Soybeans rose to the highest in more than a month in Chicago as traders weighed concerns about dry weather in Brazil and slow harvesting in the U.S.
U.S. farmers had collected 53 percent of crops in main growing areas as of Oct. 19, behind the average pace of 66 percent, the U.S. Department of Agriculture said. While wet weather recently delayed fieldwork, conditions are expected to be drier this week in most areas, according to DTN. Brazil, the biggest exporter, is facing planting delays because of dry weather. Growing areas may see scattered showers late this week, DTN said.
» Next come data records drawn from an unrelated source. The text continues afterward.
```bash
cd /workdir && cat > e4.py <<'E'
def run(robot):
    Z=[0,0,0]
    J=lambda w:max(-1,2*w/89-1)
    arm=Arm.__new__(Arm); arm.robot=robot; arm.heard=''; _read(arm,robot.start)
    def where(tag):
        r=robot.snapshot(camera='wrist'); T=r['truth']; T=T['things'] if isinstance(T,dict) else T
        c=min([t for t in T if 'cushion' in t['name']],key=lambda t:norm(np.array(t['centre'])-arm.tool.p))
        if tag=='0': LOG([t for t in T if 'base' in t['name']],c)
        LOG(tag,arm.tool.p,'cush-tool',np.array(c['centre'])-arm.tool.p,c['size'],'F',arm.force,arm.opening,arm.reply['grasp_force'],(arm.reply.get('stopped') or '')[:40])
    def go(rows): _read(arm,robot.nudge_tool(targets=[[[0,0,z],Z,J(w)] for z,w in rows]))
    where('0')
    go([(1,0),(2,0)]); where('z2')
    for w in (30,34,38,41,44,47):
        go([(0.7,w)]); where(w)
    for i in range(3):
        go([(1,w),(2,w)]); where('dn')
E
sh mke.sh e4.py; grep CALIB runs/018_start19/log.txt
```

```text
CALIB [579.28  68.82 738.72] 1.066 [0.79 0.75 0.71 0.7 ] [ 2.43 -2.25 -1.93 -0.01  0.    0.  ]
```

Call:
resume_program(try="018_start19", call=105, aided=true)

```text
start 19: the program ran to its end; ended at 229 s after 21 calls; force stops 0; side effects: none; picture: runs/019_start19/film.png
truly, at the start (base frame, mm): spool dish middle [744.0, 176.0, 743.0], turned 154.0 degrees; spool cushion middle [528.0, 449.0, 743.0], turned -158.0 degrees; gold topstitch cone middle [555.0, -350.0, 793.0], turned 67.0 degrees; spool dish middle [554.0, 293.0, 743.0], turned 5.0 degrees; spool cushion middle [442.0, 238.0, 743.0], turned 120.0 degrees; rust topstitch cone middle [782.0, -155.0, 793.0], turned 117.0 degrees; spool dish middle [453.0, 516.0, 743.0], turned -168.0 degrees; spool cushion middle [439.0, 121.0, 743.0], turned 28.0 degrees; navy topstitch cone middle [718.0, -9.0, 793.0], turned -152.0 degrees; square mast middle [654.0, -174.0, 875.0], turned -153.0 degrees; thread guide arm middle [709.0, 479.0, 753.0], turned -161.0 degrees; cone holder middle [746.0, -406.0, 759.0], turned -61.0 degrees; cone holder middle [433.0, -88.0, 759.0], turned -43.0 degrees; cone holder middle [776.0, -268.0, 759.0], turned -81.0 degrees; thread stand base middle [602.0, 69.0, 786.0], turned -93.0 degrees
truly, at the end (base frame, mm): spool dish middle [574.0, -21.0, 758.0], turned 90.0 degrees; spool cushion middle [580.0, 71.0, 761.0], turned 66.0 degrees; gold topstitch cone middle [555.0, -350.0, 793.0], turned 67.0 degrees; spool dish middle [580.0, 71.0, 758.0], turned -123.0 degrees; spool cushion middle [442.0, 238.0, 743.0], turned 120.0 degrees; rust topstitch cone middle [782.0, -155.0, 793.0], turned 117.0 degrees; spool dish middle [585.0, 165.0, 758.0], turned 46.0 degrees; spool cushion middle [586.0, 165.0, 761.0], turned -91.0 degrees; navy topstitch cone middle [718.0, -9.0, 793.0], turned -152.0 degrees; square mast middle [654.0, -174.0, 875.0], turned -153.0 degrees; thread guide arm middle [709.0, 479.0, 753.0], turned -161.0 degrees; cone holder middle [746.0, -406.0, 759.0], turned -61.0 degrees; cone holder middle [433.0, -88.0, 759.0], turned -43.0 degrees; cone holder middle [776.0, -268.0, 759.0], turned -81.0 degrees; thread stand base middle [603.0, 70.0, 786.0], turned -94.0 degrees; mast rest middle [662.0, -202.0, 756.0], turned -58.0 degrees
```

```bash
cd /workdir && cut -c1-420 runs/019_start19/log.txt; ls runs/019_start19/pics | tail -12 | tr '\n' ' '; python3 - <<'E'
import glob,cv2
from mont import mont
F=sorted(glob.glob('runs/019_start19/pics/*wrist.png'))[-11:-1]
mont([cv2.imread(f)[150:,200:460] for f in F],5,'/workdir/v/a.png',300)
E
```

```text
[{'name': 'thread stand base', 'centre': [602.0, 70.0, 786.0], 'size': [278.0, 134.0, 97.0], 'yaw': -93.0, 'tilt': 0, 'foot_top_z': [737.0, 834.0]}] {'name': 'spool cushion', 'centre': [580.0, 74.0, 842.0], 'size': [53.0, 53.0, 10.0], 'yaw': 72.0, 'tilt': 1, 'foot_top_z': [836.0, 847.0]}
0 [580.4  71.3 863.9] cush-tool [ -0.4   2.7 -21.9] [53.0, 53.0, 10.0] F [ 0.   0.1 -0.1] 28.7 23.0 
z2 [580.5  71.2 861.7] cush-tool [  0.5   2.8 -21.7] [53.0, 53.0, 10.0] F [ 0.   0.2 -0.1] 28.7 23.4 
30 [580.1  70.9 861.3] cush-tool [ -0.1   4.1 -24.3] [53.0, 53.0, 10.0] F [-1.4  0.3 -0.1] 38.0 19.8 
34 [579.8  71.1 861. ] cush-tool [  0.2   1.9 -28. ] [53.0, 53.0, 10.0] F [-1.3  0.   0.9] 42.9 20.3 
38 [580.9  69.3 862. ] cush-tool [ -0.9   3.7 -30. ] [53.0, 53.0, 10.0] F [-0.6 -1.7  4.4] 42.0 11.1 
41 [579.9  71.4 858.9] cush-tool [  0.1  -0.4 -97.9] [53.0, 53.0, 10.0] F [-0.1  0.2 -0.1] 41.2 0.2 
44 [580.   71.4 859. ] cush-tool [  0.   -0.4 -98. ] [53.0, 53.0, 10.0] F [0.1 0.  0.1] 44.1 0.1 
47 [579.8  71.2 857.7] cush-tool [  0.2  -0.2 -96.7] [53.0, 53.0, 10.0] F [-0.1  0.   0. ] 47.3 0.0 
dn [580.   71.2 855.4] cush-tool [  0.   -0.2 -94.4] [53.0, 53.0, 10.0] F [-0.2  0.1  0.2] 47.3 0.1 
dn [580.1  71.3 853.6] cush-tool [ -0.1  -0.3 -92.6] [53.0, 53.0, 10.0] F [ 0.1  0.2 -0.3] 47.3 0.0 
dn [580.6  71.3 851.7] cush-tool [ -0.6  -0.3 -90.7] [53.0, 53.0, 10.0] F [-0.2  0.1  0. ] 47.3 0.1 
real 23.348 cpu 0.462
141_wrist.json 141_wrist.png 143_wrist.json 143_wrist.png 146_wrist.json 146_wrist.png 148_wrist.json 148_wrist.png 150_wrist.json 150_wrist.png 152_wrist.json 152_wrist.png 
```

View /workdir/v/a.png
In the U.S., “the harvest is slow and farmers are not selling,” Matt Ammermann, a commodity risk manager at INTL FCStone, said by telephone today. “If you look at the fundamental situation, it’s also a little dry in Brazil, but there’s rain in the forecast.”
Soybeans for November delivery rose 1.6 percent to $9.80 a bushel at 6:05 a.m. on the Chicago Board of Trade after earlier touching $9.825, the highest since Sept. 18. The price is still down 24 percent this year. The U.S. soybean crop will climb to a record 3.927 billion bushels, the USDA said Oct. 10.
Weather concerns mean some speculators may close out bets on falling prices, Ammermann said. Money managers were net-short 17,190 contracts as of Oct. 14, compared with a bearish position of 39,786 contracts five weeks earlier, U.S. Commodity Futures Trading Commission data show. Soybean demand also has increased from importers, with U.S. export inspections climbing 38 percent in the week to Oct. 16, the USDA said Oct. 20.
Corn for December delivery rose 1.3 percent to $3.605 a bushel, after earlier dropping 0.7 percent. Prices climbed 2.2 percent yesterday, the largest gain since Oct. 14. Thirty-one percent of the crop was collected as of Oct. 19, trailing the five-year average of 53 percent, according to the USDA. U.S. corn production is set to reach a record 14.475 billion bushels this year, the USDA says.
Wheat for delivery in December increased 0.5 percent to $5.22 a bushel. In Paris, milling wheat for January delivery rose 1.3 percent to 169 euros ($214.57) a metric ton on Euronext. Egypt, the world’s biggest wheat importer, bought 180,000 tons of the grain in a tender yesterday, with supplies originating from France, Russia and Romania.